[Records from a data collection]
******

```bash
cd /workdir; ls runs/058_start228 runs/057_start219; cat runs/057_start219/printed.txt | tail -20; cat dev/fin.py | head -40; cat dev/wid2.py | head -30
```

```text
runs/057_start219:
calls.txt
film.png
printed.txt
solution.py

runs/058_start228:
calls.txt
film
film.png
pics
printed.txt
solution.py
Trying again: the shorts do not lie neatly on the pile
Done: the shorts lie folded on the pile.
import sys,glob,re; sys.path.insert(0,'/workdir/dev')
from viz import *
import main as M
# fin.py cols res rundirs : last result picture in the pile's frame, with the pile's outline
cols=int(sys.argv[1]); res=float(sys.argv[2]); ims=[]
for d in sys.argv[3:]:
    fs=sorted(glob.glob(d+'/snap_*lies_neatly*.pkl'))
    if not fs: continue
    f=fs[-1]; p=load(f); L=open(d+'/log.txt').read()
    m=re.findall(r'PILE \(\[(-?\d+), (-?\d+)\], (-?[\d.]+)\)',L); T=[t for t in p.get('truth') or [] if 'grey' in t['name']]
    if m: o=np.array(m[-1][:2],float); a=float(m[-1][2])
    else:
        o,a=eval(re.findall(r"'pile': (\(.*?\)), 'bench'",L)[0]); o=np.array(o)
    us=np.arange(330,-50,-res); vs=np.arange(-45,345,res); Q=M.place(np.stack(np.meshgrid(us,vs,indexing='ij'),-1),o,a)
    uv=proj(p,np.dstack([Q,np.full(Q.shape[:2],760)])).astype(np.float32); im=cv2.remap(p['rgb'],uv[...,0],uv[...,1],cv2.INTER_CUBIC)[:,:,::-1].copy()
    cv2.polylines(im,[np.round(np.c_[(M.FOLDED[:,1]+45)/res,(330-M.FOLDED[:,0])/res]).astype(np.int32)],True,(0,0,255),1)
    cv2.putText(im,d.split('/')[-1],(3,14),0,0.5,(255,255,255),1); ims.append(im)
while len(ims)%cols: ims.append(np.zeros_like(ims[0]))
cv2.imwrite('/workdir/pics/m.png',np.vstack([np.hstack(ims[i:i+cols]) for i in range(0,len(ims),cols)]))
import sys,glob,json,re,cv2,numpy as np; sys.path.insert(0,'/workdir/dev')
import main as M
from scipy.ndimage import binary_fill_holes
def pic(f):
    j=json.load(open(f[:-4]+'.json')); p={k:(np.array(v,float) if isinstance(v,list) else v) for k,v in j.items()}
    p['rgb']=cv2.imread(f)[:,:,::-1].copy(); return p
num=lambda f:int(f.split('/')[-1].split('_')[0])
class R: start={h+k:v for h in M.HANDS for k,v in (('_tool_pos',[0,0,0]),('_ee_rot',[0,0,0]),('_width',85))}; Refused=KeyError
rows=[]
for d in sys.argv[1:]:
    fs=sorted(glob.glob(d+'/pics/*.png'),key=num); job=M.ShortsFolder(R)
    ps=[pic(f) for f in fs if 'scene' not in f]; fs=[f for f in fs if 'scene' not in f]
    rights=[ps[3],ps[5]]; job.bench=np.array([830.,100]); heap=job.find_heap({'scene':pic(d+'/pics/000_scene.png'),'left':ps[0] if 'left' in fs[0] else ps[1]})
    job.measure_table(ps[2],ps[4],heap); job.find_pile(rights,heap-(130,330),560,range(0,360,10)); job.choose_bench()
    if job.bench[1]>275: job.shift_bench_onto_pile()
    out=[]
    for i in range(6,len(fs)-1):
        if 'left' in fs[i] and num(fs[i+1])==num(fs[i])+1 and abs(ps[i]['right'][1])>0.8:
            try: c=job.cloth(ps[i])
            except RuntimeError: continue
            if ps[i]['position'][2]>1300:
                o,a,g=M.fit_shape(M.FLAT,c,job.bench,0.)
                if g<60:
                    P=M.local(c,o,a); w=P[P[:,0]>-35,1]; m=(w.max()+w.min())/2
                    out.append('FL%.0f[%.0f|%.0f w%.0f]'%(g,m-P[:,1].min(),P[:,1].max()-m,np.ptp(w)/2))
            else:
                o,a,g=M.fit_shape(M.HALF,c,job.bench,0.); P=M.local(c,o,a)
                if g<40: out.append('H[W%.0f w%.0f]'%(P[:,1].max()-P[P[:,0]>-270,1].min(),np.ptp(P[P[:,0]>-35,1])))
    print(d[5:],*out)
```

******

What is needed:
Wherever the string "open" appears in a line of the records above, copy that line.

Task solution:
    f=fs[-1]; p=load(f); L=open(d+'/log.txt').read()
    j=json.load(open(f[:-4]+'.json')); p={k:(np.array(v,float) if isinstance(v,list) else v) for k,v in j.items()}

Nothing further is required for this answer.